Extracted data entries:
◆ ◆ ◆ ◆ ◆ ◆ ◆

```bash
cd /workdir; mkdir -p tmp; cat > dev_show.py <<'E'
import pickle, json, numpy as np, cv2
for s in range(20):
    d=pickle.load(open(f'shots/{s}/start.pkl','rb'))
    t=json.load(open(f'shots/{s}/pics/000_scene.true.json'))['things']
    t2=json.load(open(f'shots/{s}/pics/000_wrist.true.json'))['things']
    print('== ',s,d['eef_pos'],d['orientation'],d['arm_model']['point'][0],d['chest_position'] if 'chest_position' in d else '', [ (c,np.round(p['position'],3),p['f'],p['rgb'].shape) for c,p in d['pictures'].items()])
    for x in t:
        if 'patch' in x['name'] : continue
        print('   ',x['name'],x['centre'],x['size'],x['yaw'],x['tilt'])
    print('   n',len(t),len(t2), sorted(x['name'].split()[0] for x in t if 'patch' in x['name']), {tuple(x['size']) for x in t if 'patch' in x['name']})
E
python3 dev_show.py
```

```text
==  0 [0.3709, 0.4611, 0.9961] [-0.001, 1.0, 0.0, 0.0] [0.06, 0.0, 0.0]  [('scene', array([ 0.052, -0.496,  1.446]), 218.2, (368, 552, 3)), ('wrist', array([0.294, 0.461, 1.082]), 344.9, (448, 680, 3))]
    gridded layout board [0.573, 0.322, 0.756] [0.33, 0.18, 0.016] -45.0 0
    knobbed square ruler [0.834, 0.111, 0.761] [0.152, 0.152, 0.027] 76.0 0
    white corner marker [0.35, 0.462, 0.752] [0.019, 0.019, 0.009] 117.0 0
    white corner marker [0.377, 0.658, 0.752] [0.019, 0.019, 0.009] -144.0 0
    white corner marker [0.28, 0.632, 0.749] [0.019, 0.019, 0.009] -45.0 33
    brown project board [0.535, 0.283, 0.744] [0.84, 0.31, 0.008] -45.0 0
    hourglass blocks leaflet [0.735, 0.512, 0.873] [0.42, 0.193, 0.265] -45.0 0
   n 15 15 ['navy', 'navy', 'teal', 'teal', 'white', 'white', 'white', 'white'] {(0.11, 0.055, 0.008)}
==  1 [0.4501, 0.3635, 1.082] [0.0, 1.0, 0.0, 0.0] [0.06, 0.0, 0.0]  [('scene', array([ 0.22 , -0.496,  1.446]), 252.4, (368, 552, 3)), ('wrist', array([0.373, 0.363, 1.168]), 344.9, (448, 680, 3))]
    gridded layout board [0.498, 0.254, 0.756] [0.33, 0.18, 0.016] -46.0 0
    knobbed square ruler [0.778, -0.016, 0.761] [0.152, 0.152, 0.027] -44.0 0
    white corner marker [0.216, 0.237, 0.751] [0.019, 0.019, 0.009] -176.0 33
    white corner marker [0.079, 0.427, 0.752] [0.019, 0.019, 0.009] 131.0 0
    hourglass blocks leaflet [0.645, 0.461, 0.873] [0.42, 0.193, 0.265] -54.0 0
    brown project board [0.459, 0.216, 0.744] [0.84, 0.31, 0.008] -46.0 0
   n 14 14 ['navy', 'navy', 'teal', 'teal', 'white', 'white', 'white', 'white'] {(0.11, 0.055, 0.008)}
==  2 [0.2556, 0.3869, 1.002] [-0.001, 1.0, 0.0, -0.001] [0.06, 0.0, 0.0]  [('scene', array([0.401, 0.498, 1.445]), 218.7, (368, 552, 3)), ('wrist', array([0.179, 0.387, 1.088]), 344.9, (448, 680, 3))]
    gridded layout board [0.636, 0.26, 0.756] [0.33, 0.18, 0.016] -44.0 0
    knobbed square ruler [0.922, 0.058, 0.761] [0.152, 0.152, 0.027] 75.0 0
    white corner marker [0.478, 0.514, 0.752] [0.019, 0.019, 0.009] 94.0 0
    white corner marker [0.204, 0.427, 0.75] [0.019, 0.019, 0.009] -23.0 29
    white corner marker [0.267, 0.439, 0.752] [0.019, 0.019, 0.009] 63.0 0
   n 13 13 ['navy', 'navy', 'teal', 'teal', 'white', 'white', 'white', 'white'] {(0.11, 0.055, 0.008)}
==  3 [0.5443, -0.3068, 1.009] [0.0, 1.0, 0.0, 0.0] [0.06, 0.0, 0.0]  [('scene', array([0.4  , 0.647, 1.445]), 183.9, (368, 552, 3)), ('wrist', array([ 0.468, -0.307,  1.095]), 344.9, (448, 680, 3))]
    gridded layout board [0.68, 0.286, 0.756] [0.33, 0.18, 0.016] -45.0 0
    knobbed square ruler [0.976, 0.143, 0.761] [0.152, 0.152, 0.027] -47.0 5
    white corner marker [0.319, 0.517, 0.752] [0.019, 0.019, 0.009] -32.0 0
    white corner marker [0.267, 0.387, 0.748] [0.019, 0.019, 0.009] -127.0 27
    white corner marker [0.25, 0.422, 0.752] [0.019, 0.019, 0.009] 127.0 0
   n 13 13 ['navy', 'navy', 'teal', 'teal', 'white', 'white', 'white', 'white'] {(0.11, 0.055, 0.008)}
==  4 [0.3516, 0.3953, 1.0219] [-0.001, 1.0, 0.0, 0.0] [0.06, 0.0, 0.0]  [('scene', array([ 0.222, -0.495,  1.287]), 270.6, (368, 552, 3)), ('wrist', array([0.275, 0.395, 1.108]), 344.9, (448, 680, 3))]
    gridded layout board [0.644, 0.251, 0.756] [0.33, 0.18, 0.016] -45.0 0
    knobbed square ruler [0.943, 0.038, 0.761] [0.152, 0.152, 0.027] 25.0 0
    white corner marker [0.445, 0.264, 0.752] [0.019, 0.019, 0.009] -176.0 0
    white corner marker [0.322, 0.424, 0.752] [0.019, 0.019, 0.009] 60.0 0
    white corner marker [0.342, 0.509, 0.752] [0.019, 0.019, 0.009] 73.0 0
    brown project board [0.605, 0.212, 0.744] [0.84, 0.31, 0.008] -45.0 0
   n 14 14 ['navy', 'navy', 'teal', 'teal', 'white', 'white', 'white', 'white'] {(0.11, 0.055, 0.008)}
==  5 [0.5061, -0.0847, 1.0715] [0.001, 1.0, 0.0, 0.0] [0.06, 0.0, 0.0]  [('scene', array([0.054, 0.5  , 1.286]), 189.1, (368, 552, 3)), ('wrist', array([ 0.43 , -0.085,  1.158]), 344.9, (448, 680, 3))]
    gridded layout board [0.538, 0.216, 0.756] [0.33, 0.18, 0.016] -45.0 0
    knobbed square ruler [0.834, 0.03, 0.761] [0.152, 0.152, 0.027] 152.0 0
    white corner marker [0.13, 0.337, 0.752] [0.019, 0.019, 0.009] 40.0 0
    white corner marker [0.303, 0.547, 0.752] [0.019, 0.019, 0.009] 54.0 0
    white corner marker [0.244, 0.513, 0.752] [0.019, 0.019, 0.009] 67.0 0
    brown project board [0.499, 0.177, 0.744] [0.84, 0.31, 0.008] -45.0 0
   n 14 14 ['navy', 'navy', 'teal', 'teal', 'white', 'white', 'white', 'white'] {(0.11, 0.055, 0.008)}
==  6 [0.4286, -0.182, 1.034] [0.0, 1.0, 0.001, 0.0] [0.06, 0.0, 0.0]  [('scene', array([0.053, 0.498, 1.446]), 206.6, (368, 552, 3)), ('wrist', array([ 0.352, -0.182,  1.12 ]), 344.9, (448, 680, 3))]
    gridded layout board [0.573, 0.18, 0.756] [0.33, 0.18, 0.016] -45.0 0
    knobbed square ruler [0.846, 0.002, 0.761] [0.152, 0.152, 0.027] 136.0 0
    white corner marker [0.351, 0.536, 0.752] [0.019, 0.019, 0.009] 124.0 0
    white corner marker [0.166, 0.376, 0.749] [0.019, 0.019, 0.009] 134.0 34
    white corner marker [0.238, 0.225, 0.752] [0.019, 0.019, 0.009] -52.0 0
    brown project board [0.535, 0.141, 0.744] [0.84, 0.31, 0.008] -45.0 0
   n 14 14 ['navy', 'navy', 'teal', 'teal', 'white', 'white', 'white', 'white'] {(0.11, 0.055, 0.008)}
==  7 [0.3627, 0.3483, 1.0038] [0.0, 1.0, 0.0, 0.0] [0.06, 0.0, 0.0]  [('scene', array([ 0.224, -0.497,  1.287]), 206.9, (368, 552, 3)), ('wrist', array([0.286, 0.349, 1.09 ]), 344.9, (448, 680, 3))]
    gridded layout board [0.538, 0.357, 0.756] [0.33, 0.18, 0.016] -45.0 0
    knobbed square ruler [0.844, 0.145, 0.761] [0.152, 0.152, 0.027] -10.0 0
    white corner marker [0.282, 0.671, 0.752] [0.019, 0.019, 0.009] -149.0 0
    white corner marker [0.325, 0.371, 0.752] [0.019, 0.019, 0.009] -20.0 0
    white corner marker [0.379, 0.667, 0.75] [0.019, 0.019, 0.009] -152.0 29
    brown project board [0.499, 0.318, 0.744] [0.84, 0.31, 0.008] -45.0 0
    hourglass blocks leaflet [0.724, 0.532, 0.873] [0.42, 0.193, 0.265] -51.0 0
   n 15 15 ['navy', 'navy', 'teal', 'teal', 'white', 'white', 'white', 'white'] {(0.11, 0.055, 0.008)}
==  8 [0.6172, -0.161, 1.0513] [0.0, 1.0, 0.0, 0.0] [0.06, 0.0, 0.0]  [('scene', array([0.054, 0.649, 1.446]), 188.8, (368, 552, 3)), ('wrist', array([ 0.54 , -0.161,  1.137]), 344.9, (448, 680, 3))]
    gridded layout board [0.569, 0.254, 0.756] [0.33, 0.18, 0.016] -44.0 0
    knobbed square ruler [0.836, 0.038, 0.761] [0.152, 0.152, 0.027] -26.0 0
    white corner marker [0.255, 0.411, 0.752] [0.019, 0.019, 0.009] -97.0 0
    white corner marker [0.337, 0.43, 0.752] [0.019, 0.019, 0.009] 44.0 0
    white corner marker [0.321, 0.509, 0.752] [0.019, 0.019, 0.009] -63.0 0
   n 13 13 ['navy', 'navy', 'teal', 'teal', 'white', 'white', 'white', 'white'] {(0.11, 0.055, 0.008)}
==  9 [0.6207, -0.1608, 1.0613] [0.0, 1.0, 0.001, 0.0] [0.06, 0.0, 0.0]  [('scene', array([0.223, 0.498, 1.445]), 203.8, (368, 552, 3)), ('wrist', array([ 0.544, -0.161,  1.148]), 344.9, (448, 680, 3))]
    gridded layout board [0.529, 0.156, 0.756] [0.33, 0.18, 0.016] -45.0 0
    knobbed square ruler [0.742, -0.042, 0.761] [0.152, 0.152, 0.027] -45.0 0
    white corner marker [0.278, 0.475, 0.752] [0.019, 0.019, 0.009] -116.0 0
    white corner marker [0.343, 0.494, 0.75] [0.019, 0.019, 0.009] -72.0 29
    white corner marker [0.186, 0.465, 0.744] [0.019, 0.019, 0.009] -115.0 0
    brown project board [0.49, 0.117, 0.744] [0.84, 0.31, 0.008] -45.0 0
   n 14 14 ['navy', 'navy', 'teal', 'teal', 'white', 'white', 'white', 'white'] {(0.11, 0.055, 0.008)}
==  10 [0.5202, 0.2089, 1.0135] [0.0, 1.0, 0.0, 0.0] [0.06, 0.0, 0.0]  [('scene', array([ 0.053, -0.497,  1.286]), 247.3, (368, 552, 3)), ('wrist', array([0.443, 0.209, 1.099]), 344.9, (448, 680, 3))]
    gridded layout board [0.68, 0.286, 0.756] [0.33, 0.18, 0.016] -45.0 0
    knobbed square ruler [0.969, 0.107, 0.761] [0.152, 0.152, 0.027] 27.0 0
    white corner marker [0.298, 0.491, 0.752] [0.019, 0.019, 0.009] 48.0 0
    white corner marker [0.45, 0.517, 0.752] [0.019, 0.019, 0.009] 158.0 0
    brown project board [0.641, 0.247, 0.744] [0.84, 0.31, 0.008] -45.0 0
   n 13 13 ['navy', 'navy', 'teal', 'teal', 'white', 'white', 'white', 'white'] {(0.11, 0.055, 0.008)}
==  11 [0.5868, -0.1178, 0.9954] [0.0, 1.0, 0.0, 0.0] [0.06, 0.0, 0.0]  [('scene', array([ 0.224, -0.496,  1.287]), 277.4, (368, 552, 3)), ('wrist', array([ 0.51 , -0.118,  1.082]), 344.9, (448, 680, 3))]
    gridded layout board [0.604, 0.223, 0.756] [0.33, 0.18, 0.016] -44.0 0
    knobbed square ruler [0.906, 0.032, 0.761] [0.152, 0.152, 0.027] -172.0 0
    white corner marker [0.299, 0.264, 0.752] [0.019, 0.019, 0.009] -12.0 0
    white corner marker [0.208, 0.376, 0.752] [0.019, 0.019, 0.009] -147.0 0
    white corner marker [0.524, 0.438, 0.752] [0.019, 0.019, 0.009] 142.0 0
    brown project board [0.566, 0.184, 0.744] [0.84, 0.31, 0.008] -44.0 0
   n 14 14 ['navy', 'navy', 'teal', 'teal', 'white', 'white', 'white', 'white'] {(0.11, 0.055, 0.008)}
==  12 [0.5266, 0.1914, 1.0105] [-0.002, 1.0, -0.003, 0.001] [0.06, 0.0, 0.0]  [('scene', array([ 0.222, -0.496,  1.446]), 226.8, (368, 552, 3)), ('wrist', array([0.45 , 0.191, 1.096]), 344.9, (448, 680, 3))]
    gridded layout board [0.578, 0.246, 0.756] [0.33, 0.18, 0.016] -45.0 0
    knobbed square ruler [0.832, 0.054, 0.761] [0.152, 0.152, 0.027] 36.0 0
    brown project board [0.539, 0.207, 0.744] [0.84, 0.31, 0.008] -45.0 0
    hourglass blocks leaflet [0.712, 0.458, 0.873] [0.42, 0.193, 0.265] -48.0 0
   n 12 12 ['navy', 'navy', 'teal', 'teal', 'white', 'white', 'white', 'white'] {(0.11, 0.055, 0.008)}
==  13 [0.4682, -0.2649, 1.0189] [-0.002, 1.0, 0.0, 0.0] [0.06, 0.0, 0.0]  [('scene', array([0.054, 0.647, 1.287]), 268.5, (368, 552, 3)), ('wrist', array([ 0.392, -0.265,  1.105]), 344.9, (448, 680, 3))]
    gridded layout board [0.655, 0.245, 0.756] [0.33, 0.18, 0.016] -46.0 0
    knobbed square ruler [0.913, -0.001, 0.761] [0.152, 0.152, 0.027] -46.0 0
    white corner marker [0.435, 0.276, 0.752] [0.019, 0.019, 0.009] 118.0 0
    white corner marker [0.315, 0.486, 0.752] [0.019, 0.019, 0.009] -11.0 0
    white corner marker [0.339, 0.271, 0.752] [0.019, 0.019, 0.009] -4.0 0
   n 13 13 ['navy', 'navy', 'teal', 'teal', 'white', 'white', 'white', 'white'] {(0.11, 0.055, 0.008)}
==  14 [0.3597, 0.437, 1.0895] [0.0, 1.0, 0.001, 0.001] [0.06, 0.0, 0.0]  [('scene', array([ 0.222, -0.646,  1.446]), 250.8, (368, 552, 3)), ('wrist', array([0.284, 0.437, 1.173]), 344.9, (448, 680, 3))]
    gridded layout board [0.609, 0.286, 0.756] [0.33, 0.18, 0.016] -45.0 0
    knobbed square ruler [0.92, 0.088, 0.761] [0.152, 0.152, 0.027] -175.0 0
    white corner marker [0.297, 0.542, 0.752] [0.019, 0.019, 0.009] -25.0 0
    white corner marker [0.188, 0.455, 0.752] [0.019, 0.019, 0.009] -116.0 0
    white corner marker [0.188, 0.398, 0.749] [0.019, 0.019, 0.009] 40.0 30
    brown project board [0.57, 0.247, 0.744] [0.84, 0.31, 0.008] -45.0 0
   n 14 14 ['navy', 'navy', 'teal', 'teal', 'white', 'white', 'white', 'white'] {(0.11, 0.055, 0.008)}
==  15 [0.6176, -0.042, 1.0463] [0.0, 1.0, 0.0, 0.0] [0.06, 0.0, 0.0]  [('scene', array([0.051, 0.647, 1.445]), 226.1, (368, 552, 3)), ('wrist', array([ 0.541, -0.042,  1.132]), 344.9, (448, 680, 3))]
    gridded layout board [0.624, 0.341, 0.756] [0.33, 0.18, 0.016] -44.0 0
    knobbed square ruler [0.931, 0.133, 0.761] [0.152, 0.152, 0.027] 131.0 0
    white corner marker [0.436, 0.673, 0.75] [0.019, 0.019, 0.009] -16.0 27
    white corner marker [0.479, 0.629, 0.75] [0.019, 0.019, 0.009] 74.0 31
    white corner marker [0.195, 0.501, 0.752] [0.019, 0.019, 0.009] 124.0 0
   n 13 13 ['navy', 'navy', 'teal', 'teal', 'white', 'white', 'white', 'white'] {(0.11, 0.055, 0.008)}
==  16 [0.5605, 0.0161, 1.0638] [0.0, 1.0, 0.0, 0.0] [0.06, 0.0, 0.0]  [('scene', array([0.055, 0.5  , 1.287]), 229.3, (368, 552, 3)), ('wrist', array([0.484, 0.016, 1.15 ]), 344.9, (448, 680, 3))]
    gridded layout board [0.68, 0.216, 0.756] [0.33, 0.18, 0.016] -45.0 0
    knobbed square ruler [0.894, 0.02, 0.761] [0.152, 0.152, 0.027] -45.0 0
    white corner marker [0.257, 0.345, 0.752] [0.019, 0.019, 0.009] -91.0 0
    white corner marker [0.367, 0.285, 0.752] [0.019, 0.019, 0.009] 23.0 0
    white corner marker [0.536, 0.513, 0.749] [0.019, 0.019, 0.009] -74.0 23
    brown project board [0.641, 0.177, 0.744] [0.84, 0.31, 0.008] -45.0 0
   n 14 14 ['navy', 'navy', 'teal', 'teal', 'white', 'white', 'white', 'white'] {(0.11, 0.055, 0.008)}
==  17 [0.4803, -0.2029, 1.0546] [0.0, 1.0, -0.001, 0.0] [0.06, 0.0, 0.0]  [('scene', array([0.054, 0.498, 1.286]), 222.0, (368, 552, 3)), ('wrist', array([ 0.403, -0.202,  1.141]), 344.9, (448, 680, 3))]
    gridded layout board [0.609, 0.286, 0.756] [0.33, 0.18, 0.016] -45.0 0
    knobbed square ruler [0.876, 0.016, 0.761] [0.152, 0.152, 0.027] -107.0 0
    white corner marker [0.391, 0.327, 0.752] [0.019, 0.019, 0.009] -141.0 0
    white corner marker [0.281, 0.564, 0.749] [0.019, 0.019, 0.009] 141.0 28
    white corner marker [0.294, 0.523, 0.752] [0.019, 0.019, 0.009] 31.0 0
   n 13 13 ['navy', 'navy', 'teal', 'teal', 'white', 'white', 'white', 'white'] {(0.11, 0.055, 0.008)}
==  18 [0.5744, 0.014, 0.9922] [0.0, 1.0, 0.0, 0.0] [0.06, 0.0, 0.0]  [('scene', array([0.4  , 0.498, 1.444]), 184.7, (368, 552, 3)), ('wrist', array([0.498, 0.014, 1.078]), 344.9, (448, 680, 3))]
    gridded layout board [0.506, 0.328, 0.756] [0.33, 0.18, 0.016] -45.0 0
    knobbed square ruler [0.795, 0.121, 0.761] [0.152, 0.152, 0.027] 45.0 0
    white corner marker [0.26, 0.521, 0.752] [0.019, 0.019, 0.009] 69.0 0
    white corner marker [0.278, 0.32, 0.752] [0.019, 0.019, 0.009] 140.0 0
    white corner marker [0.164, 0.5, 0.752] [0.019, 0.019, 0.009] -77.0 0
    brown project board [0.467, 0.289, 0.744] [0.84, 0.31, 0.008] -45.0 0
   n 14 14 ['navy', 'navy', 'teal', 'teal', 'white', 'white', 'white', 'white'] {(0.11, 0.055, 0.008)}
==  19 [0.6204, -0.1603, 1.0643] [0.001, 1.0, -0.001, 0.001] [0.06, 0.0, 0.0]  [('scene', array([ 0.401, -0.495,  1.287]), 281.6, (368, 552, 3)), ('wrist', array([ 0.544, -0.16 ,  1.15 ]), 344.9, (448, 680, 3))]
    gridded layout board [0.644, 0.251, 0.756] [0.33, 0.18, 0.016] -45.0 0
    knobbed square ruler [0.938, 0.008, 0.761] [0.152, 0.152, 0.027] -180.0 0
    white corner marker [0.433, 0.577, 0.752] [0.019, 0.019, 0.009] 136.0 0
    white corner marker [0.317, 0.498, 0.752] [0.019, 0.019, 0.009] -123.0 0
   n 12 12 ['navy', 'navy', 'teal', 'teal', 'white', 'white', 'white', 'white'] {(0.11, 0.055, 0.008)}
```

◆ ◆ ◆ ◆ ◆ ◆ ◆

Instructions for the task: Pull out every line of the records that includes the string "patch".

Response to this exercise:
        if 'patch' in x['name'] : continue
    print('   n',len(t),len(t2), sorted(x['name'].split()[0] for x in t if 'patch' in x['name']), {tuple(x['size']) for x in t if 'patch' in x['name']})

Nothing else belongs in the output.